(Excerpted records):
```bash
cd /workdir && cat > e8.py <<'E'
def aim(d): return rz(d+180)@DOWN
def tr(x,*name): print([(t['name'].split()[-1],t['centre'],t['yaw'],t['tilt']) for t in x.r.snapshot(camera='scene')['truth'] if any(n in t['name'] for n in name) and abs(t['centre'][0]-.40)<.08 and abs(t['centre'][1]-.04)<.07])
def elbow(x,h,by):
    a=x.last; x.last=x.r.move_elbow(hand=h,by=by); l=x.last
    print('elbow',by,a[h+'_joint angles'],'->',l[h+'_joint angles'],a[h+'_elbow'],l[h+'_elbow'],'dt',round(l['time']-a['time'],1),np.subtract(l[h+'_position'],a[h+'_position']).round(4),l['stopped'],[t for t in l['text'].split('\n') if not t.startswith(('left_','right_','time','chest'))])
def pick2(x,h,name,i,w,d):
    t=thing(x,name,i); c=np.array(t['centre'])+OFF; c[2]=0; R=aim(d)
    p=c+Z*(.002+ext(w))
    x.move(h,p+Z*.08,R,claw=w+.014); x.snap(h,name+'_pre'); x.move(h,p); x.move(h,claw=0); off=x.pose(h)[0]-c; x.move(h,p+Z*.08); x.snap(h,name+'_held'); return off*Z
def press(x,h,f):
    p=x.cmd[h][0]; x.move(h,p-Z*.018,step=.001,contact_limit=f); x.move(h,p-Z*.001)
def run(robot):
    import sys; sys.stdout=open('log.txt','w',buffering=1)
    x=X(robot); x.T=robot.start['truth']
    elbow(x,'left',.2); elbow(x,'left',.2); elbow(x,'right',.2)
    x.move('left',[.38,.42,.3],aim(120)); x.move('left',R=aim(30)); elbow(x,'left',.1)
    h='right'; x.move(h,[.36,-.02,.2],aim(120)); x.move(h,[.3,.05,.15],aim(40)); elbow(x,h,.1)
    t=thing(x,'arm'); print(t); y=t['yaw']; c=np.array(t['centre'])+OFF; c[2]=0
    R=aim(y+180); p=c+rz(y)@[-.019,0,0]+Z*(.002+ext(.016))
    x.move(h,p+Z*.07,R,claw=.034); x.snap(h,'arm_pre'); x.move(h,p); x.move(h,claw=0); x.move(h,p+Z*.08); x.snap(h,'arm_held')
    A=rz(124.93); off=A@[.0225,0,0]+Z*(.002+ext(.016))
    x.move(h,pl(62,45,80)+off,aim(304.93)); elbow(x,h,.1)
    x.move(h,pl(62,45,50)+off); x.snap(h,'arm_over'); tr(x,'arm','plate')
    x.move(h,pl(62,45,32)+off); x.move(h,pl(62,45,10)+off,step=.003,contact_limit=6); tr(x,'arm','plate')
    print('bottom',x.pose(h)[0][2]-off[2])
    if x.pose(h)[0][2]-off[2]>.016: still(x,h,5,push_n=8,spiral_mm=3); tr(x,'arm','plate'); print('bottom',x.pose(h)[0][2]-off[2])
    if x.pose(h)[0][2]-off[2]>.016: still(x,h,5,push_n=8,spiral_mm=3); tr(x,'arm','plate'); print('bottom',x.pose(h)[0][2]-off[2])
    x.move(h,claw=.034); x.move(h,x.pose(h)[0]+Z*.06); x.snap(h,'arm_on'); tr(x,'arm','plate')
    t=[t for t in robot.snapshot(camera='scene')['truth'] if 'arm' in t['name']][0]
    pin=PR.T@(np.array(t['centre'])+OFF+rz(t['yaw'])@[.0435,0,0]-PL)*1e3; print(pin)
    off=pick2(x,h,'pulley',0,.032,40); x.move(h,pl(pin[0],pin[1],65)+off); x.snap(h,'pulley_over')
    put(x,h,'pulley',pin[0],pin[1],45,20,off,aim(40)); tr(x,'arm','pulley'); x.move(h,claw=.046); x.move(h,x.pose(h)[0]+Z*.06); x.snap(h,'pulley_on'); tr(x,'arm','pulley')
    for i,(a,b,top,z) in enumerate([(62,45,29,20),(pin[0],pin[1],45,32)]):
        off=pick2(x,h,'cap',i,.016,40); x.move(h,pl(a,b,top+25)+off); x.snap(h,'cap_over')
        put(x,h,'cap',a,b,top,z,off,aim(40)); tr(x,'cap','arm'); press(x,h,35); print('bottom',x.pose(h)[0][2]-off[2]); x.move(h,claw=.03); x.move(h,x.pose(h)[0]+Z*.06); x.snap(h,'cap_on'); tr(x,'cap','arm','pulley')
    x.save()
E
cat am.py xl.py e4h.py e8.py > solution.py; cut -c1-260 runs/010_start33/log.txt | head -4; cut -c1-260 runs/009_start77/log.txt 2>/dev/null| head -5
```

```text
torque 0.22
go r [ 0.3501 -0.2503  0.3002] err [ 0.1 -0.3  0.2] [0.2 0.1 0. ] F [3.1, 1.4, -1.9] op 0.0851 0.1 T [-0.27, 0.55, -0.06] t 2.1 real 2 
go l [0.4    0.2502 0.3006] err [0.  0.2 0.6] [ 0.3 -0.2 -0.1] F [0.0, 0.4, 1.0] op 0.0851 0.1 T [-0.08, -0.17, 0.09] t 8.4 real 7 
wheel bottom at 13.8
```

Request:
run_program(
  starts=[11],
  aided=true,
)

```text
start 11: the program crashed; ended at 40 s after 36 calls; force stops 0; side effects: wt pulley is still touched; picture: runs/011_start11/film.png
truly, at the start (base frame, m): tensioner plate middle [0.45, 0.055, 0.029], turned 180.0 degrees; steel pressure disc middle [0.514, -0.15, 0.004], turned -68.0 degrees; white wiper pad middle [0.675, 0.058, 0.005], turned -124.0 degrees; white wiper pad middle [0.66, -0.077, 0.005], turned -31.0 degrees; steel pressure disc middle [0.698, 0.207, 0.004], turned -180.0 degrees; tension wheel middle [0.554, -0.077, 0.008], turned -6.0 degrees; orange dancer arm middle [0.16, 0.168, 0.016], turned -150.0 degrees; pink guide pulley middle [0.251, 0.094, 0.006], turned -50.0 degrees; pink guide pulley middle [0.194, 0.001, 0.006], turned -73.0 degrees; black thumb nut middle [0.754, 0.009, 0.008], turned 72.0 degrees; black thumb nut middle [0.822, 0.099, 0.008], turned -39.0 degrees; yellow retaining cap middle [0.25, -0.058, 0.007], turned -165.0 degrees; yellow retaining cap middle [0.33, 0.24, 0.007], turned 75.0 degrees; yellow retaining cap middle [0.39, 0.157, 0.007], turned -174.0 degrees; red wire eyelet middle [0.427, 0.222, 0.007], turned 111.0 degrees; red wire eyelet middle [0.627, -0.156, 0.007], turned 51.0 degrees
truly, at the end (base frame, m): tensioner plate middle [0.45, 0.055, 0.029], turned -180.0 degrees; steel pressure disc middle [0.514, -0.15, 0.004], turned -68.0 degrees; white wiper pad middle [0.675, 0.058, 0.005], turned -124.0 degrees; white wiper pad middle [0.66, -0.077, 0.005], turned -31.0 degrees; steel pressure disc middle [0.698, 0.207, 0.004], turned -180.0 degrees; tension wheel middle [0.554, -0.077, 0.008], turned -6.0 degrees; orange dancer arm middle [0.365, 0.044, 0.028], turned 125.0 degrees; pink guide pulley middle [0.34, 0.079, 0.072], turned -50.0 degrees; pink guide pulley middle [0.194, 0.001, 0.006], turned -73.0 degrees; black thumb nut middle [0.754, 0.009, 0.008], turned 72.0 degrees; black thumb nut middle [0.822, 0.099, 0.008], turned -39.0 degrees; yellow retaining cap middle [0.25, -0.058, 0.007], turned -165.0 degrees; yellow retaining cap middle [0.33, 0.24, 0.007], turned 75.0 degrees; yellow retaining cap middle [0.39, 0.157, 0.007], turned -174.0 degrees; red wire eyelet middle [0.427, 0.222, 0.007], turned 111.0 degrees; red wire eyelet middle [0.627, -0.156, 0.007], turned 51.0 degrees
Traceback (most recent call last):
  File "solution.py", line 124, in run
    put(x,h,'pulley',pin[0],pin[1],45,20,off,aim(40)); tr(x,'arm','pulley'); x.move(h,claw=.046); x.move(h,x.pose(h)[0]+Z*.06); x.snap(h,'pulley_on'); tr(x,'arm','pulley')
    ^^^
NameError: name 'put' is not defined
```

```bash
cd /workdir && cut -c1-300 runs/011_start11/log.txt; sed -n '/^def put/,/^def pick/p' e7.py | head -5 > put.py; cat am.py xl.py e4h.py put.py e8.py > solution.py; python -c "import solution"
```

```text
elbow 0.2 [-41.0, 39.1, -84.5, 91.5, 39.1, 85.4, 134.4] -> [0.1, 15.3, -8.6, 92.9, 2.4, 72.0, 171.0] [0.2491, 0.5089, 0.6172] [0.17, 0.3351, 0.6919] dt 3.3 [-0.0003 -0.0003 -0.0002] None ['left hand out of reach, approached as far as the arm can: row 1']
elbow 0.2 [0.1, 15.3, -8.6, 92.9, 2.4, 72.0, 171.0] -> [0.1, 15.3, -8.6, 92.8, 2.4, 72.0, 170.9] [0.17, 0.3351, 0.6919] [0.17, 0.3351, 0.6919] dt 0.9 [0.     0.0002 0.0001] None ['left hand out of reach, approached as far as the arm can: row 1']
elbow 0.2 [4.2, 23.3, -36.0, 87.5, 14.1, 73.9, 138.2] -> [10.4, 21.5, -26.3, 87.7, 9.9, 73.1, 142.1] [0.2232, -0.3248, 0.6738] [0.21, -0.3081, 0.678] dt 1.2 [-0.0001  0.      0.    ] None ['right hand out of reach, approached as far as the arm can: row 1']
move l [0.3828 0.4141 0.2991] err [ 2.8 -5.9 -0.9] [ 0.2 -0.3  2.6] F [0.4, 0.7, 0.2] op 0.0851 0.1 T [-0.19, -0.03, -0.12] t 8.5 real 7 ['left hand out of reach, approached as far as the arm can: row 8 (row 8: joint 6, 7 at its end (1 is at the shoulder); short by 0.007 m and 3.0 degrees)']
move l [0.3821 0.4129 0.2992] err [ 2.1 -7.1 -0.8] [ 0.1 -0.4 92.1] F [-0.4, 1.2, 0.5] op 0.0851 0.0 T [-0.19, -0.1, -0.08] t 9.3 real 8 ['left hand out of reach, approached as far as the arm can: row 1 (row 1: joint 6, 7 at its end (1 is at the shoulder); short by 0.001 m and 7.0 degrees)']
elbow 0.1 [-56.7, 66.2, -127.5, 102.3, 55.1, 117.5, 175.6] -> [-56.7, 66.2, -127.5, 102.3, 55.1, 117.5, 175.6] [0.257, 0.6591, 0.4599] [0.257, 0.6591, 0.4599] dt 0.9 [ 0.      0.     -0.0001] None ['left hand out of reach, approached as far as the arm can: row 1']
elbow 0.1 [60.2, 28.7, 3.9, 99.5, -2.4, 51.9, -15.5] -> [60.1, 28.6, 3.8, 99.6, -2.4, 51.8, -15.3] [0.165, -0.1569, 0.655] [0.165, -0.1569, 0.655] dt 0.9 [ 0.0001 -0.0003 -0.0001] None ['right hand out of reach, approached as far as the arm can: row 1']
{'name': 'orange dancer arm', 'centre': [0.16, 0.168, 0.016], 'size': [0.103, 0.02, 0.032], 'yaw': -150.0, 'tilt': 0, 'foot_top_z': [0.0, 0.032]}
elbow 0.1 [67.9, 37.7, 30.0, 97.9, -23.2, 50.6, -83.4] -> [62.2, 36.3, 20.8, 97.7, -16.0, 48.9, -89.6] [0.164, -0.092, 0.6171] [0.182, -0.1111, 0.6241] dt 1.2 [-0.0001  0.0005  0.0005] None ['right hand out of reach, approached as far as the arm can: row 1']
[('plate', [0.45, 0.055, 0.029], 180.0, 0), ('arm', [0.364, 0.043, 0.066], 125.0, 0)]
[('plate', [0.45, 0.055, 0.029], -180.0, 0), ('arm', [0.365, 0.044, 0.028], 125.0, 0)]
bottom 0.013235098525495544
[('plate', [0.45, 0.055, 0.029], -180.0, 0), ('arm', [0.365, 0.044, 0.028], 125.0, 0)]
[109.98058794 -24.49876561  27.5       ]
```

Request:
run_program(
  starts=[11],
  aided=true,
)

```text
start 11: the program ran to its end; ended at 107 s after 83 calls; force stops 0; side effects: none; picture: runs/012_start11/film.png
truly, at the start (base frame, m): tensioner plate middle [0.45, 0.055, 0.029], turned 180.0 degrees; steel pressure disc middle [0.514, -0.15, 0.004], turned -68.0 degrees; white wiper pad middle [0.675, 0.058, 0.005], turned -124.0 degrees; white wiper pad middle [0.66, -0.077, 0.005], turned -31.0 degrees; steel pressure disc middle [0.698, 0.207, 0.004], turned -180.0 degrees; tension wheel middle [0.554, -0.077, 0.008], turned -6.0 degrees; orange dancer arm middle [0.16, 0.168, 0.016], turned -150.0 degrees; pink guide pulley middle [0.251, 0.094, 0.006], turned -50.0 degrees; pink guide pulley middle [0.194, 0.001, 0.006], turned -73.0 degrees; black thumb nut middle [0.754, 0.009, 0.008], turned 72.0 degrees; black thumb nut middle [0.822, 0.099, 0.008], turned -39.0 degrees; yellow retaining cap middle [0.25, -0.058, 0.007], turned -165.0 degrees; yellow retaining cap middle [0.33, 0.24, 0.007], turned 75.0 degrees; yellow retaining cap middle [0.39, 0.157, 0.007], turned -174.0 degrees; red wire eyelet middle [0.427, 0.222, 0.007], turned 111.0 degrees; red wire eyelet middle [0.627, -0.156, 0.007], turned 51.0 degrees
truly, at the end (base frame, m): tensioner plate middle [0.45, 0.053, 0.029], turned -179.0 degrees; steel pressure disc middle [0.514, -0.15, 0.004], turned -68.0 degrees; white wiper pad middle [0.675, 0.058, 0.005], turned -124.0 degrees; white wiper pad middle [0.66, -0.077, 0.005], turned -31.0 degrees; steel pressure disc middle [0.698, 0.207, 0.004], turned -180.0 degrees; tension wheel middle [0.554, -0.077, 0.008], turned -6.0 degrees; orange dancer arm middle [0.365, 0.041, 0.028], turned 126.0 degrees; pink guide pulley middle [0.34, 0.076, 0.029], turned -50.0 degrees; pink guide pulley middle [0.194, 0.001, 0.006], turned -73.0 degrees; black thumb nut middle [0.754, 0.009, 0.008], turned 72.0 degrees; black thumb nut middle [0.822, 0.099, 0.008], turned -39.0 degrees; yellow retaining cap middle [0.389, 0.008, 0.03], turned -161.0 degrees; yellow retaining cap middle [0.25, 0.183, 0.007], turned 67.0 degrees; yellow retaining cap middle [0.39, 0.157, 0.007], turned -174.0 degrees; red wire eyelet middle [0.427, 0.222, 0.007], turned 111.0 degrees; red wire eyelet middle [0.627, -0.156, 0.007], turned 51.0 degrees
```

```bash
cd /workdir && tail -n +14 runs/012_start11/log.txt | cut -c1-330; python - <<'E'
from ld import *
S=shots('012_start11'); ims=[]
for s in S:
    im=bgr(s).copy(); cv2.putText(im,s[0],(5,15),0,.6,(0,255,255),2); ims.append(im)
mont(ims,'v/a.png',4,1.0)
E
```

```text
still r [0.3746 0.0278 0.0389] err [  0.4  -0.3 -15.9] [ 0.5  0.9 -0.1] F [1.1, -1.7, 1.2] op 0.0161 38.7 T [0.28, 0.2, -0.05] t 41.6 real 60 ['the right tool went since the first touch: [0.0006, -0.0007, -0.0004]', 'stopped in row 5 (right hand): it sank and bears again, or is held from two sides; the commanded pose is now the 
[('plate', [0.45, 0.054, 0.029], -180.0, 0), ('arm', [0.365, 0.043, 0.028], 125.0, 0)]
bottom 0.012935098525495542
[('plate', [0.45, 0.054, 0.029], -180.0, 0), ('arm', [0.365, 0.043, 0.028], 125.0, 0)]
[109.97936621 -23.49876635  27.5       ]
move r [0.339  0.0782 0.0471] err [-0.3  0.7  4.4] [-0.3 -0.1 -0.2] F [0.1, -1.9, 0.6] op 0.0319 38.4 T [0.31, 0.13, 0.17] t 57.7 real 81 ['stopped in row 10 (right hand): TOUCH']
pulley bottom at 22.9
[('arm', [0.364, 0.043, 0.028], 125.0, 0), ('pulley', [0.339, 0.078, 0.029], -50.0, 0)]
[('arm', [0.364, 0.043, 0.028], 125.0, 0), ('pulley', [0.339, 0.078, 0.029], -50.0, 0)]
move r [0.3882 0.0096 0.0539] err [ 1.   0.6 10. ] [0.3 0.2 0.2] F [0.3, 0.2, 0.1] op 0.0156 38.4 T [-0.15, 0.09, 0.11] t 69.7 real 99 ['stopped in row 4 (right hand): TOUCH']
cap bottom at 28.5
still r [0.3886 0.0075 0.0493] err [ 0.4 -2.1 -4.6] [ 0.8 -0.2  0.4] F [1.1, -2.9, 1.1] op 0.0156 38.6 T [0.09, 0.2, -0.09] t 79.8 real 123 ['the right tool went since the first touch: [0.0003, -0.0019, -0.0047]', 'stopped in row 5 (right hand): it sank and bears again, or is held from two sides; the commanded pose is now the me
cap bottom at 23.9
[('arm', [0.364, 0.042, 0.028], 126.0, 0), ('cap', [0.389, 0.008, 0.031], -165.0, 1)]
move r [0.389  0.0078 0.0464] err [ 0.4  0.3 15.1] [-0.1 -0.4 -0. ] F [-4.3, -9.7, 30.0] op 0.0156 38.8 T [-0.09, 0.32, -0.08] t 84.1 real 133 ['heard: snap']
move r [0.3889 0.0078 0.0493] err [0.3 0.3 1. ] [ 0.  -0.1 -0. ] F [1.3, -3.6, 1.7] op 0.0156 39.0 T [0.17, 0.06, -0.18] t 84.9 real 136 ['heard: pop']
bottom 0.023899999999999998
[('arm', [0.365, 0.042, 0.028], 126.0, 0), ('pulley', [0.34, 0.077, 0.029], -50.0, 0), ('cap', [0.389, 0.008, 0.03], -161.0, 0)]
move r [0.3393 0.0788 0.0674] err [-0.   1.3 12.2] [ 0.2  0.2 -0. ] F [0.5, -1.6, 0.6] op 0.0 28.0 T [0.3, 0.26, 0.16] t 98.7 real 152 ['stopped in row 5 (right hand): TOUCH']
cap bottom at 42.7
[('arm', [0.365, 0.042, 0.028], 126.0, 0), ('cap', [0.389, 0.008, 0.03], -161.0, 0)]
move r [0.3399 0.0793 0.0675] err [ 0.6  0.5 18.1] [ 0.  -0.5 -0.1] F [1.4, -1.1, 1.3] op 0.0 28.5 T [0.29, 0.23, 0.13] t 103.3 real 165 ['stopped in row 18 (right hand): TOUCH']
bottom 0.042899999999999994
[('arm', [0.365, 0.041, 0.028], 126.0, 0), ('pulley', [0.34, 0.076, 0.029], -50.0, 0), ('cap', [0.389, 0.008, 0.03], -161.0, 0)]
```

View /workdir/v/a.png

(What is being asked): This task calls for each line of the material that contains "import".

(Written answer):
    import sys; sys.stdout=open('log.txt','w',buffering=1)
cd /workdir && cut -c1-300 runs/011_start11/log.txt; sed -n '/^def put/,/^def pick/p' e7.py | head -5 > put.py; cat am.py xl.py e4h.py put.py e8.py > solution.py; python -c "import solution"
from ld import *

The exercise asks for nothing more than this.